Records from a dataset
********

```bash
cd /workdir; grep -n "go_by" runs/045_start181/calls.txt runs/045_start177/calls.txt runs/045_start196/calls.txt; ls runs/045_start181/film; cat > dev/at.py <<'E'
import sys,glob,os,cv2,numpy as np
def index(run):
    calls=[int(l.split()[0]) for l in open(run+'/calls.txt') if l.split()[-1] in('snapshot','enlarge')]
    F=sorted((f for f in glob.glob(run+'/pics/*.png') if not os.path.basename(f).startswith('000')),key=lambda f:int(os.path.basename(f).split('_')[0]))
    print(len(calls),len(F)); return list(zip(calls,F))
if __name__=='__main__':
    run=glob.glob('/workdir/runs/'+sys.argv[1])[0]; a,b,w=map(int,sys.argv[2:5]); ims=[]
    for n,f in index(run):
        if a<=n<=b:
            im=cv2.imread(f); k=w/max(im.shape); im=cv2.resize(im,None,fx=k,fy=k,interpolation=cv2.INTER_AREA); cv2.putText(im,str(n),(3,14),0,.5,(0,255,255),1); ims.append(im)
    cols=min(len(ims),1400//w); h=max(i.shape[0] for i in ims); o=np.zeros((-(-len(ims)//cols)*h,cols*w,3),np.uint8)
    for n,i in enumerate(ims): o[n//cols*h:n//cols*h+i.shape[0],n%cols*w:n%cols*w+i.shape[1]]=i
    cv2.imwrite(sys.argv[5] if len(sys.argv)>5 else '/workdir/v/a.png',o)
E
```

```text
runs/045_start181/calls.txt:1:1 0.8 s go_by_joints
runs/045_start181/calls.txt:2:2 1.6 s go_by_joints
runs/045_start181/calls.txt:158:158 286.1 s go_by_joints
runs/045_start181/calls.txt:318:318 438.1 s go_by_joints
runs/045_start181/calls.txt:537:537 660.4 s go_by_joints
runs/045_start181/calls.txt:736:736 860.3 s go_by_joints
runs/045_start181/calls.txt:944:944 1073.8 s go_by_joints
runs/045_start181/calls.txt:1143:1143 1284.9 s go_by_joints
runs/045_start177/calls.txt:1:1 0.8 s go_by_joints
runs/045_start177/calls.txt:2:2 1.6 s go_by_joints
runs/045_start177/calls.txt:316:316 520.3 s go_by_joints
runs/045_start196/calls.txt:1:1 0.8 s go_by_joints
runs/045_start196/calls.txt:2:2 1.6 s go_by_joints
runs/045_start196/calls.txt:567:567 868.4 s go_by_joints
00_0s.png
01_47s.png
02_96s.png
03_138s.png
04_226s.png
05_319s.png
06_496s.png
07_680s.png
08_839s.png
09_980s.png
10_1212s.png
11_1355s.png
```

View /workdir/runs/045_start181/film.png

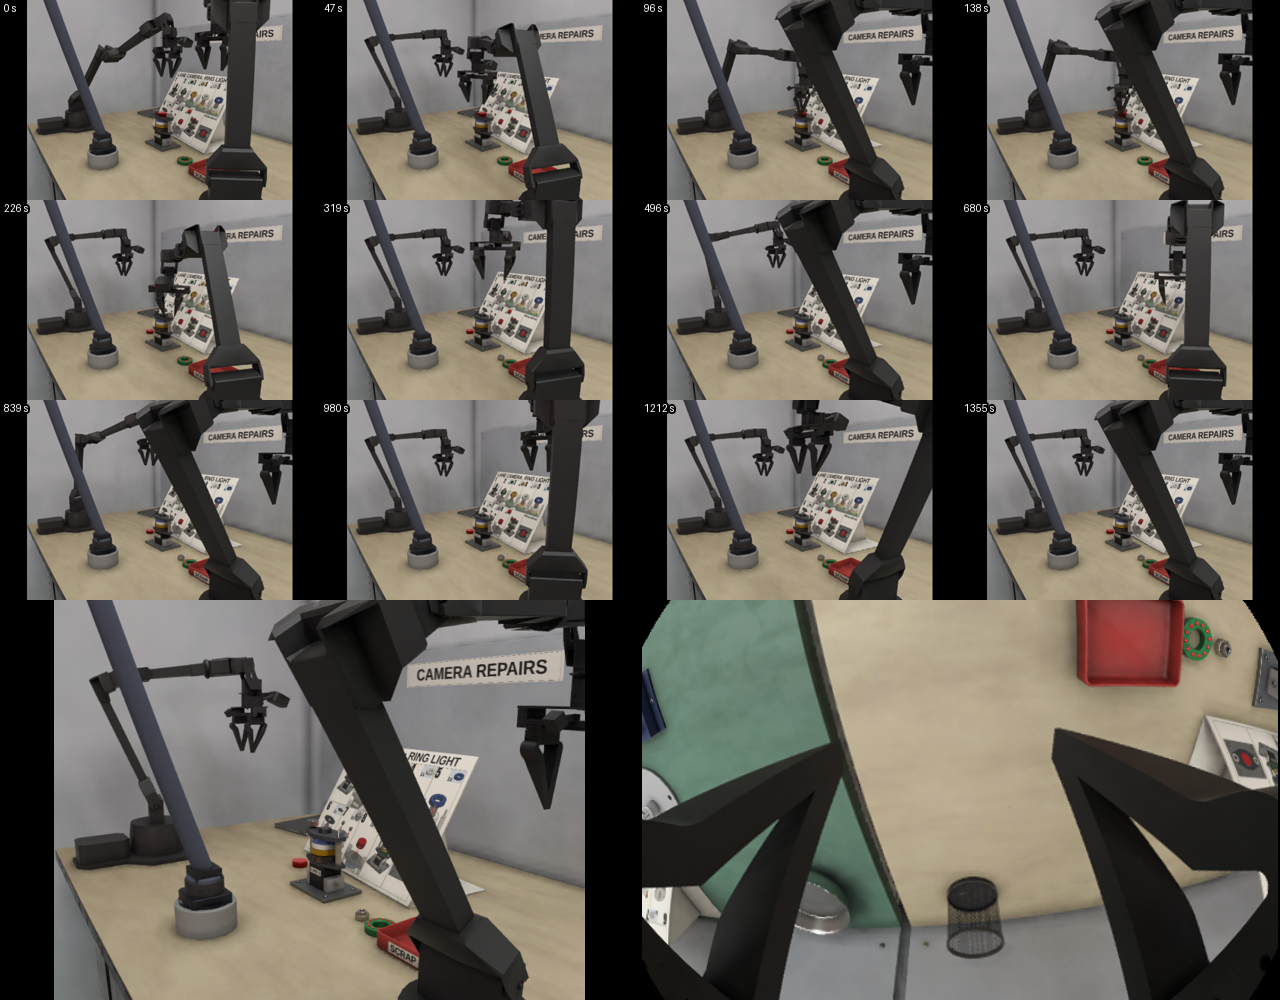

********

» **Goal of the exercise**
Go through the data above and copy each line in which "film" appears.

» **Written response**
cd /workdir; grep -n "go_by" runs/045_start181/calls.txt runs/045_start177/calls.txt runs/045_start196/calls.txt; ls runs/045_start181/film; cat > dev/at.py <<'E'
View /workdir/runs/045_start181/film.png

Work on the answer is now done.